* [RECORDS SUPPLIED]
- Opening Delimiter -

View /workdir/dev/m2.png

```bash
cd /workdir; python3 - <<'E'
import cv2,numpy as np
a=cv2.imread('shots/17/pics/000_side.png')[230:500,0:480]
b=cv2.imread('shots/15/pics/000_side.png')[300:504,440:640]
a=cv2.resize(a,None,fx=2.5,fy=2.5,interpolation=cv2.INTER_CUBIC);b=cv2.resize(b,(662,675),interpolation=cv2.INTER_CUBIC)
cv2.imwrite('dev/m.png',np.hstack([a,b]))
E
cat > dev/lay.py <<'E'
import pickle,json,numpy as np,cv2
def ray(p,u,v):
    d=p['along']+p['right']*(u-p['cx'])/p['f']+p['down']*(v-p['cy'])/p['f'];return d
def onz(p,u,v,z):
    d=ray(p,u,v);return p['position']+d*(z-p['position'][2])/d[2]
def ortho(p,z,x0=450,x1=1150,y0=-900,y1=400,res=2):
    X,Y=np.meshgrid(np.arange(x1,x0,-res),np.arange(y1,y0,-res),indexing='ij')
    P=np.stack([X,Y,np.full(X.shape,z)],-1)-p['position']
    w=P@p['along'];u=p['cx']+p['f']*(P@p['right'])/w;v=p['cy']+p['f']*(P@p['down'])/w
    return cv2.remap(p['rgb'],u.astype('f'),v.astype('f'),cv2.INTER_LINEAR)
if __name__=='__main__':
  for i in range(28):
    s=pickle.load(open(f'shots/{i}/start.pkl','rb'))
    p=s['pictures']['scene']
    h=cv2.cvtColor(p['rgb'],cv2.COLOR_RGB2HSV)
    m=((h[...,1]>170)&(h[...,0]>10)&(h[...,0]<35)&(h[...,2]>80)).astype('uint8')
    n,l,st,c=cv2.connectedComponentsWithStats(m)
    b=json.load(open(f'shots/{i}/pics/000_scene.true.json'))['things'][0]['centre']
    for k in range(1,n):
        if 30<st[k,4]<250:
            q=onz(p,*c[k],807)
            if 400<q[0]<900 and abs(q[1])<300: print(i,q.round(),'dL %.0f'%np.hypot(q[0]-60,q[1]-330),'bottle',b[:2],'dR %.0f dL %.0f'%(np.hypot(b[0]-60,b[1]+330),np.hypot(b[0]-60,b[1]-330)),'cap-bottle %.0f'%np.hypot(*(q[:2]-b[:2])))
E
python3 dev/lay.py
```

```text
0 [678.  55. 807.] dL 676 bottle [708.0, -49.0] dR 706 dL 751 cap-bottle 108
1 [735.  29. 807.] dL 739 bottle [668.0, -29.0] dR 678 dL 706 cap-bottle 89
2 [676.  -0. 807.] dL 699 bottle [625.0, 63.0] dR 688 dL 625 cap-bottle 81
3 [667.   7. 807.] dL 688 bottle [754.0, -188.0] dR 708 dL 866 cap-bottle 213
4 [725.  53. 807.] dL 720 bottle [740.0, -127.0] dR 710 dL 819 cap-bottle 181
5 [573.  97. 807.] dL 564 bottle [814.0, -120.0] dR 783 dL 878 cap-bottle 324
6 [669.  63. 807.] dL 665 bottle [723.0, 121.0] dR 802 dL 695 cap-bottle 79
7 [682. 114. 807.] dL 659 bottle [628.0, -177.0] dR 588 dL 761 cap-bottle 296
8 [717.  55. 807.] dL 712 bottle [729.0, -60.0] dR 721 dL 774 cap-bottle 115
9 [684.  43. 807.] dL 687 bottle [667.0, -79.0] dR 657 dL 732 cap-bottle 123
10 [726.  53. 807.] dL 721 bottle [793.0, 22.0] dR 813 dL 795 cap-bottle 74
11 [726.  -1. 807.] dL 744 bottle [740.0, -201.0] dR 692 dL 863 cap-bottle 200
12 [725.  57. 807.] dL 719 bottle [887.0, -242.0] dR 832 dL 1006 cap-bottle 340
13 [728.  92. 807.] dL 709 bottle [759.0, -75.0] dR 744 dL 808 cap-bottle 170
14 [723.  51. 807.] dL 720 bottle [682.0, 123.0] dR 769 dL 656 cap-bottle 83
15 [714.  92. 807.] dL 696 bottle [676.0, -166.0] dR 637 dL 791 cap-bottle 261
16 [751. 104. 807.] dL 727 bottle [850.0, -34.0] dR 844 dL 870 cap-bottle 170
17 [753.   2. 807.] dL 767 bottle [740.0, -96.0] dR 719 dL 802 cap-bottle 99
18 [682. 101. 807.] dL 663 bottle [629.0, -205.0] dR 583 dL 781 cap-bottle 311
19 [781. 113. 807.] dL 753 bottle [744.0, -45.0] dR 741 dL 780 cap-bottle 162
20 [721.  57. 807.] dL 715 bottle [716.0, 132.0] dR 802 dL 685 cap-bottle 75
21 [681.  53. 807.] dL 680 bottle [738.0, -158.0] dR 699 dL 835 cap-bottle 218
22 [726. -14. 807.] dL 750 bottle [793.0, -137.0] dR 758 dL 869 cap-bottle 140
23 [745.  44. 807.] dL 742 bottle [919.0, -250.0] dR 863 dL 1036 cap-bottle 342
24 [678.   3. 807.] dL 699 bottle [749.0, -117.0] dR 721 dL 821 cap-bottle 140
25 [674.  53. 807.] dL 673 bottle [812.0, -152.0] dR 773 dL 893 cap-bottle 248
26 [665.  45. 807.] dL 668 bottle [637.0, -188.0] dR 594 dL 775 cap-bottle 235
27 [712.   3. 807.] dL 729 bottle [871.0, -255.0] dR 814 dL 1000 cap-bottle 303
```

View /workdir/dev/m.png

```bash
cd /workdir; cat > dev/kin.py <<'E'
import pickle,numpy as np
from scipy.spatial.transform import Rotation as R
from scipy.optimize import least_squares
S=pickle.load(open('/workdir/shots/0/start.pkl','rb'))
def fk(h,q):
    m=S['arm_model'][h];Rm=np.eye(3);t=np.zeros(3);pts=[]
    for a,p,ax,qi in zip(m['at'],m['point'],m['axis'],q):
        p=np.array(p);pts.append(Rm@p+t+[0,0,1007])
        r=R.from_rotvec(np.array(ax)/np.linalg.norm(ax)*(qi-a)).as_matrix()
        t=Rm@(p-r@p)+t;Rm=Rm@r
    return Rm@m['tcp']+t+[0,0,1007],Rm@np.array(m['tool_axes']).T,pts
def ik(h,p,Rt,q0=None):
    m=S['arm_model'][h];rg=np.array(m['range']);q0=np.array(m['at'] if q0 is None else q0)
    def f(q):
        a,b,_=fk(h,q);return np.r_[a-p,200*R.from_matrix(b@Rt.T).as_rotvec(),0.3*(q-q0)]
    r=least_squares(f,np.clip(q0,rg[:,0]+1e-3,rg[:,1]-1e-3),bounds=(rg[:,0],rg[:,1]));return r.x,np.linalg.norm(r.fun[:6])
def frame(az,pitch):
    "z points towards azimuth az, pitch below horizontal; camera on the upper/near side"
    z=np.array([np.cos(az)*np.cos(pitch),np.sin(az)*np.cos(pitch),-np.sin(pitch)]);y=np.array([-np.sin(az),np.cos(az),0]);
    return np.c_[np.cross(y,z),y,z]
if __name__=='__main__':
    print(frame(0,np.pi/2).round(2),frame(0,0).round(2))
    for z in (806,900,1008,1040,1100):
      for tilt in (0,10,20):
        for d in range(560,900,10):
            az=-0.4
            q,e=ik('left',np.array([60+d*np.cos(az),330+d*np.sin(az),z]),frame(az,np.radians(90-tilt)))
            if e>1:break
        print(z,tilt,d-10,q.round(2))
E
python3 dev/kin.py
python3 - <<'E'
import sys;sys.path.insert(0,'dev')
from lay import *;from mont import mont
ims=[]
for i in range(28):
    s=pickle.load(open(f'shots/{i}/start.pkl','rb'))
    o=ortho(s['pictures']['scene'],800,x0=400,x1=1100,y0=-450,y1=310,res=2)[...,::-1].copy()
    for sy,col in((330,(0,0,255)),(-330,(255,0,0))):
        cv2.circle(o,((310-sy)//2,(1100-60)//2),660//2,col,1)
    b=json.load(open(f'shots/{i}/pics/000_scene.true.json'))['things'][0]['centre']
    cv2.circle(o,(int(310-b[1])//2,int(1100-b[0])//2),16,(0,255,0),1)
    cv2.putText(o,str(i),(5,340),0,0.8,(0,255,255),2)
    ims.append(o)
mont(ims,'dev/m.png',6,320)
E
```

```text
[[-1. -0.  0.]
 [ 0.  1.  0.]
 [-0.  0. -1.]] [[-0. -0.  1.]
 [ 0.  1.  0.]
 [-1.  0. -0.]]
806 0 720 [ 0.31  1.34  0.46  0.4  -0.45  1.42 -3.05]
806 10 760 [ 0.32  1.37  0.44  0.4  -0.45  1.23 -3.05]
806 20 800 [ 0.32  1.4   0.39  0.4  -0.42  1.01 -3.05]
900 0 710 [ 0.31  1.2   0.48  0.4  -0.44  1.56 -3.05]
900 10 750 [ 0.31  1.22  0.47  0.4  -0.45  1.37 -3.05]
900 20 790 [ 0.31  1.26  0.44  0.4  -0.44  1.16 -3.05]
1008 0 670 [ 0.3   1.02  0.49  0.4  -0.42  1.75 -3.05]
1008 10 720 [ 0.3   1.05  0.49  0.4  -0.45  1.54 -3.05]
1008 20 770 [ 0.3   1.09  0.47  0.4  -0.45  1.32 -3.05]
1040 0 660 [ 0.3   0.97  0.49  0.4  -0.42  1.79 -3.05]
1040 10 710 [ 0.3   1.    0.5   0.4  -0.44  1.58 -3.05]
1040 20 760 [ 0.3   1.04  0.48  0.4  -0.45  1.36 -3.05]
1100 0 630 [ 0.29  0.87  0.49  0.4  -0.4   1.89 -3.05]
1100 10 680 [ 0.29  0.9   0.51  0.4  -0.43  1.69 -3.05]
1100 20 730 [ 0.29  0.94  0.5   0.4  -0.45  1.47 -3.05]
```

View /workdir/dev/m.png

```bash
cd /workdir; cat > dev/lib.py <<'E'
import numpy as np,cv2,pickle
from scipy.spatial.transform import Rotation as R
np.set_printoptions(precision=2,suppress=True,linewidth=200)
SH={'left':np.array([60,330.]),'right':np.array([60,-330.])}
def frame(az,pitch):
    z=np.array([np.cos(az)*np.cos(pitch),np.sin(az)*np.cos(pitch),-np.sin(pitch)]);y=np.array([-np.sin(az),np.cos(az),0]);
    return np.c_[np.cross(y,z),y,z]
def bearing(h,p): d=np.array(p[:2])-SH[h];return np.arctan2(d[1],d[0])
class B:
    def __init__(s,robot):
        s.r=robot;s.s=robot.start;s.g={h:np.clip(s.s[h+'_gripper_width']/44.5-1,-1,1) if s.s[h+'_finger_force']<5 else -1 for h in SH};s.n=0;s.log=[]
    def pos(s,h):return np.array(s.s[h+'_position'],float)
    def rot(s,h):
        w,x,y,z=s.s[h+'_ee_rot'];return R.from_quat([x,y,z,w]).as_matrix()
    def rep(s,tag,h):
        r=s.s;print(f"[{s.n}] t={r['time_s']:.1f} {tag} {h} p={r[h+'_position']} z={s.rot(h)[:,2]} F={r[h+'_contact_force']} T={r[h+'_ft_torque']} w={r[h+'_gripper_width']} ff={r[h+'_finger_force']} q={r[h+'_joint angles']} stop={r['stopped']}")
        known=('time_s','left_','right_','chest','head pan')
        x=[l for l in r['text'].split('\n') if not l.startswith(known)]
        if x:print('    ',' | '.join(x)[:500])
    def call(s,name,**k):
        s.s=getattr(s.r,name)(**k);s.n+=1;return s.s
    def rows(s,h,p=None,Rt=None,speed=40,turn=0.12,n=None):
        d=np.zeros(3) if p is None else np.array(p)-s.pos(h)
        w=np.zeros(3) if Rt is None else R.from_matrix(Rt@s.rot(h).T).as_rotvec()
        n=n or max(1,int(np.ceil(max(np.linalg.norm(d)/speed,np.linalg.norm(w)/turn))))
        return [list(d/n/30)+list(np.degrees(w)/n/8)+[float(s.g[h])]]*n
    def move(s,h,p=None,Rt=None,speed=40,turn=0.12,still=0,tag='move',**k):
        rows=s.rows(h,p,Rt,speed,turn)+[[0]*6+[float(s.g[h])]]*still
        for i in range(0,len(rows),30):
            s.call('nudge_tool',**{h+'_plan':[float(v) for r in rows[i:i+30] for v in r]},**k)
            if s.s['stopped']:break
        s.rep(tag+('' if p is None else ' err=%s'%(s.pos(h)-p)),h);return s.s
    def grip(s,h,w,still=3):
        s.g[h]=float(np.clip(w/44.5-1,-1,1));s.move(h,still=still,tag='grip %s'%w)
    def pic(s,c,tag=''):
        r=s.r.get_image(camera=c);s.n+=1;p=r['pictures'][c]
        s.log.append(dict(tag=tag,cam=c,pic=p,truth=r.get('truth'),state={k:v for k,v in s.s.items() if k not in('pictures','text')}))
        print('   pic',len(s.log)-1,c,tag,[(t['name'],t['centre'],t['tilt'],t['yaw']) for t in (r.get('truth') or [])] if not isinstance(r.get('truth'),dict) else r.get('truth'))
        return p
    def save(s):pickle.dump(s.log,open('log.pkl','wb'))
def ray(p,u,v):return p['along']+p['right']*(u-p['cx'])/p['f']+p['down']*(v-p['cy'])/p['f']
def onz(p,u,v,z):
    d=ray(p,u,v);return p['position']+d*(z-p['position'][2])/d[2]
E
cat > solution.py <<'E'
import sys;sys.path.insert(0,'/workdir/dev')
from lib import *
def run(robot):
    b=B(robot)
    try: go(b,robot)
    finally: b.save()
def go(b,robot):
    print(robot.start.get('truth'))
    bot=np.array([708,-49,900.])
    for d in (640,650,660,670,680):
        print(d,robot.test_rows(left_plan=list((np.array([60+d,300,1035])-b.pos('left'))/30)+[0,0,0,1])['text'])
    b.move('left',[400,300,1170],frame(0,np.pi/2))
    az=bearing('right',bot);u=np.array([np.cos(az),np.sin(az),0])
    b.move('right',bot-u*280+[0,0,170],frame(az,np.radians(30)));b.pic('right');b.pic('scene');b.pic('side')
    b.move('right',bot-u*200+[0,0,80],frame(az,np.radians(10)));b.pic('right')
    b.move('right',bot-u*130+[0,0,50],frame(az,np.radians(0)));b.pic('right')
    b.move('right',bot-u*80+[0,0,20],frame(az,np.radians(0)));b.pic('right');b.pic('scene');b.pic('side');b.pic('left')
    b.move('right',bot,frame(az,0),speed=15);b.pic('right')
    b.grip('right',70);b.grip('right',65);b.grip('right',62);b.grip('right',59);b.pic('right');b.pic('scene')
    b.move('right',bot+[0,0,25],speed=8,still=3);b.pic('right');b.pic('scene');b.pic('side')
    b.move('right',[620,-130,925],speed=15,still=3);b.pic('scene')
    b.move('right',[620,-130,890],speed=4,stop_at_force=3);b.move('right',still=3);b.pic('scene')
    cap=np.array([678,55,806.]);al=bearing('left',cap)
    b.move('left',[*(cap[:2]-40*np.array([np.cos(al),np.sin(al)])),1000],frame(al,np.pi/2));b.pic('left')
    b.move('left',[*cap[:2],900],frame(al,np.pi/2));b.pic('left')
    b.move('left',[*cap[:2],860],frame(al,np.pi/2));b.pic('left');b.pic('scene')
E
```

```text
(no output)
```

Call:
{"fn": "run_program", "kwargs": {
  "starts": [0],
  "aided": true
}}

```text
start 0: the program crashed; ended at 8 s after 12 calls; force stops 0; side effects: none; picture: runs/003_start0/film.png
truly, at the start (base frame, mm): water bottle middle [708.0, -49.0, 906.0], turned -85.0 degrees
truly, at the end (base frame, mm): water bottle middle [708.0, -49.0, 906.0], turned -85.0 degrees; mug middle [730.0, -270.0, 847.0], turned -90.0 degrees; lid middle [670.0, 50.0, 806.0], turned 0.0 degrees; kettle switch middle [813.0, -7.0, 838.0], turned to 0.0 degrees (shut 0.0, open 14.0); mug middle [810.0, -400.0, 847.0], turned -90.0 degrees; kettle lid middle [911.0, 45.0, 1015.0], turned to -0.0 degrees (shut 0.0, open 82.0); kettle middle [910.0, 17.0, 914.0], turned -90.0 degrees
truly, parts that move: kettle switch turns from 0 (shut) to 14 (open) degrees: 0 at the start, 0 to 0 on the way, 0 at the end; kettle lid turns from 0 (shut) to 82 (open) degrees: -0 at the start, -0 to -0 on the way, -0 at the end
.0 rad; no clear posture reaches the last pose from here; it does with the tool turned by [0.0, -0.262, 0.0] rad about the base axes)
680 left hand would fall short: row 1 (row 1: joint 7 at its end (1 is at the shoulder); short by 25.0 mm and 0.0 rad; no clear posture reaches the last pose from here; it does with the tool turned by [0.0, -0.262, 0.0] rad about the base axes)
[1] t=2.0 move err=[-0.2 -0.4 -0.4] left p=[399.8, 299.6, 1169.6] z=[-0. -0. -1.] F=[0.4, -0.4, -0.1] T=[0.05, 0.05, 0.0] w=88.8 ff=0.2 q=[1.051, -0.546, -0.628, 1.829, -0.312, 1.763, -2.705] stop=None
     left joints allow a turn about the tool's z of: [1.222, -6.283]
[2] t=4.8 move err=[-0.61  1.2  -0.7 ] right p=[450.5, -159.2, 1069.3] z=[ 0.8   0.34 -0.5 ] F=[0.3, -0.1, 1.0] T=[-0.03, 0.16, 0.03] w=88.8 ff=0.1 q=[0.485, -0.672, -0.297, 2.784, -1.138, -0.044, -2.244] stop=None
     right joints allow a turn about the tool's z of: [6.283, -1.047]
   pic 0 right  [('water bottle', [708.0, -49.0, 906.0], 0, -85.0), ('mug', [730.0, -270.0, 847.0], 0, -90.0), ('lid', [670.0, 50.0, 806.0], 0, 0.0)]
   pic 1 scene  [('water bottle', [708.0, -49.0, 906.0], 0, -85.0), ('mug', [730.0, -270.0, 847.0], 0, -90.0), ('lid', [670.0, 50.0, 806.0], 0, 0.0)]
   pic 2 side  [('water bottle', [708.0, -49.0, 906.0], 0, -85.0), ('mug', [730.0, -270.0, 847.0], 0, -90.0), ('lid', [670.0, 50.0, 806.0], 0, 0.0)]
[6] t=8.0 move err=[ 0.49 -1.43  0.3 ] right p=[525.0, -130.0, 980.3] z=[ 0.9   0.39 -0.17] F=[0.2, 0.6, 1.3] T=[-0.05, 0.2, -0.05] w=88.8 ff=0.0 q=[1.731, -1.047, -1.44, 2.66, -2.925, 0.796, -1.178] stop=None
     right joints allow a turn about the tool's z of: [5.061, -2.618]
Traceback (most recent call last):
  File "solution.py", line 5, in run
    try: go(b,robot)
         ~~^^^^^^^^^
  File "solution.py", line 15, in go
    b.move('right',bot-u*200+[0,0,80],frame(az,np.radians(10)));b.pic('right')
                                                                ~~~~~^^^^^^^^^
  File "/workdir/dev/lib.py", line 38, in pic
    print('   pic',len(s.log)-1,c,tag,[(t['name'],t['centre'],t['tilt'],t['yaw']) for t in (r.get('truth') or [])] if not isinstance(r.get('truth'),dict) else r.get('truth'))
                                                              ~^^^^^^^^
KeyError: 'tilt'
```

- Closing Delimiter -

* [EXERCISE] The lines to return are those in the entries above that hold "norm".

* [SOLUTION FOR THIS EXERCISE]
        r=R.from_rotvec(np.array(ax)/np.linalg.norm(ax)*(qi-a)).as_matrix()
    r=least_squares(f,np.clip(q0,rg[:,0]+1e-3,rg[:,1]-1e-3),bounds=(rg[:,0],rg[:,1]));return r.x,np.linalg.norm(r.fun[:6])
        n=n or max(1,int(np.ceil(max(np.linalg.norm(d)/speed,np.linalg.norm(w)/turn))))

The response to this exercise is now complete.